| Literature DB >> 24396675 |
Abstract
High density lipoproteins (HDLs) have a number of properties that have the potential to inhibit the development of atherosclerosis and thus reduce the risk of having a cardiovascular event. These protective effects of HDLs may be reduced in patients with type 2 diabetes, a condition in which the concentration of HDL cholesterol is frequently low. In addition to their potential cardioprotective properties, HDLs also increase the uptake of glucose by skeletal muscle and stimulate the synthesis and secretion of insulin from pancreatic β cells and may thus have a beneficial effect on glycemic control. This raises the possibility that a low HDL concentration in type 2 diabetes may contribute to a worsening of diabetic control. Thus, there is a double case for targeting HDLs in patients with type 2 diabetes: to reduce cardiovascular risk and also to improve glycemic control. Approaches to raising HDL levels include lifestyle factors such as weight reduction, increased physical activity and stopping smoking. There is an ongoing search for HDL-raising drugs as agents to use in patients with type 2 diabetes in whom the HDL level remains low despite lifestyle interventions.Entities:
Keywords: Atherosclerosis; Diabetes; Lipoproteins, HDL
Year: 2013 PMID: 24396675 PMCID: PMC3811694 DOI: 10.3803/EnM.2013.28.3.169
Source DB: PubMed Journal: Endocrinol Metab (Seoul) ISSN: 2093-596X
Fig. 1Low concentration of high density lipoprotein cholesterol (HDL-C) and apoA-I in patients with hypertriglyceridemia. Cholesteryl ester transfer protein (CETP) promotes the transfer of cholesteryl esters (CE) from high density lipoproteins (HDLs) to triglyceride-rich lipoproteins in exchange for triglyceride (TG).
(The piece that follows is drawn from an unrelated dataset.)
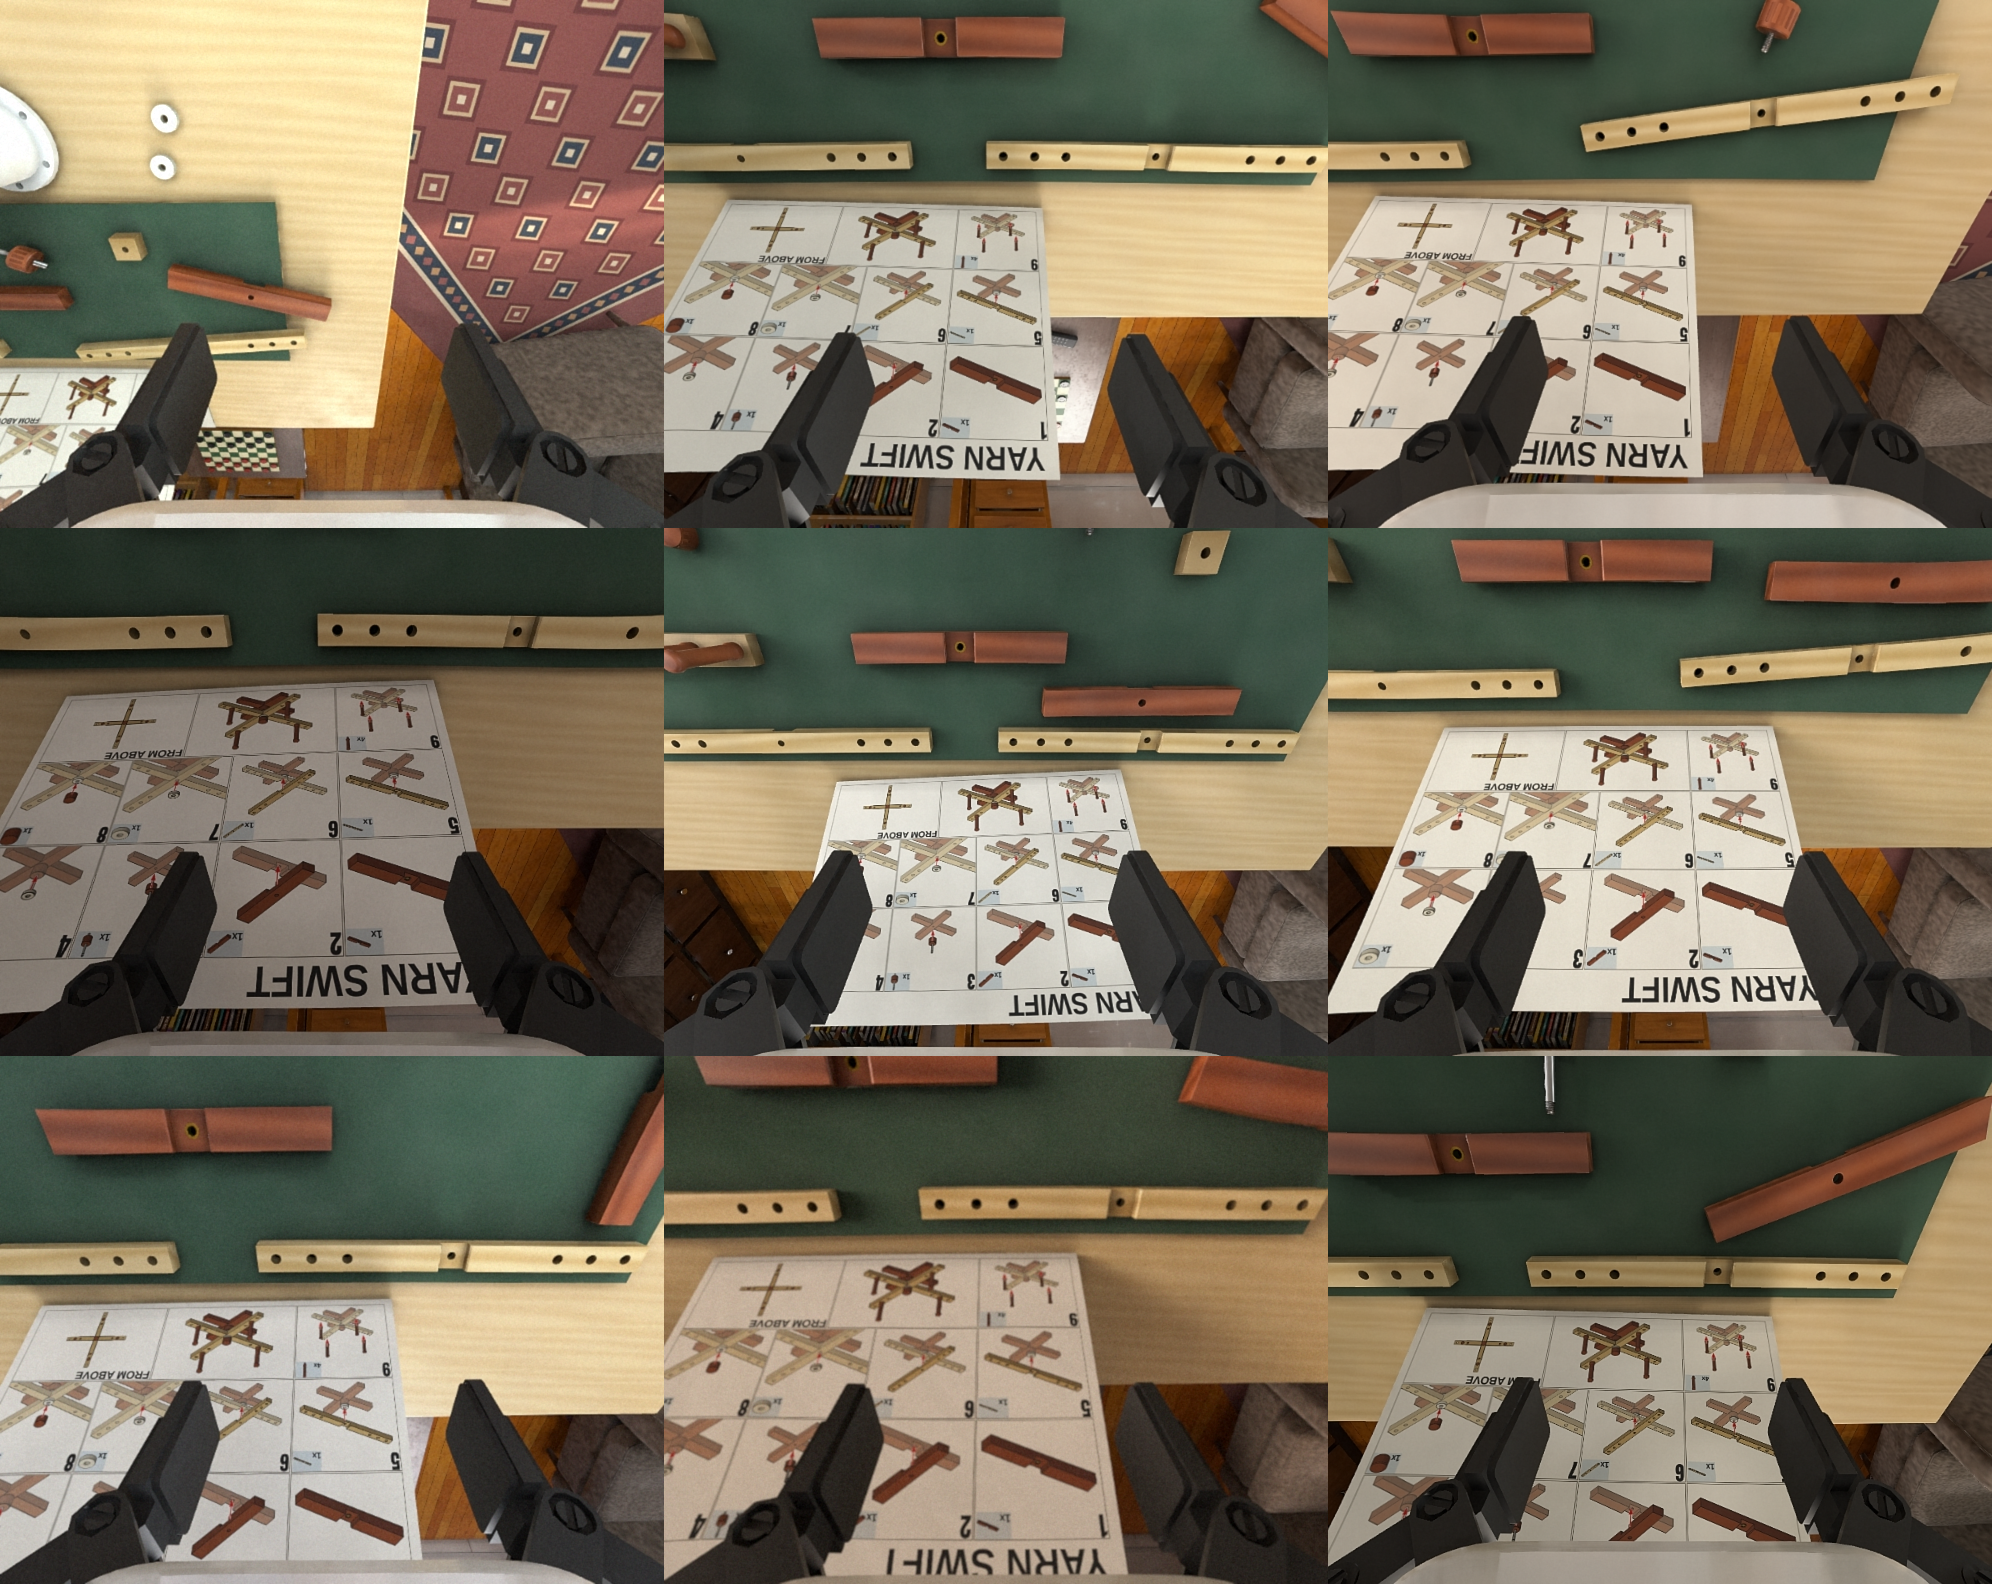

This generates HDL particles that are depleted of cholesteryl esters and enriched in triglyceride. This triglyceride enrichment provides HDLs with the preferred substrate for hepatic lipase that hydrolyses the newly acquired HDL TG. The resulting reduction in volume of the HDL particle core and consequent decrease in HDL particle size leads to the dissociation apolipoprotein (apo) A-I (the main HDL protein) from the HDL particle surface. The dissociated apoA-I may then be excreted in the urine and thus lost from the body. TGR-LP, triglyceride-rich lipoproteins; HL, hepatic lipase; FFA, free fatty acid.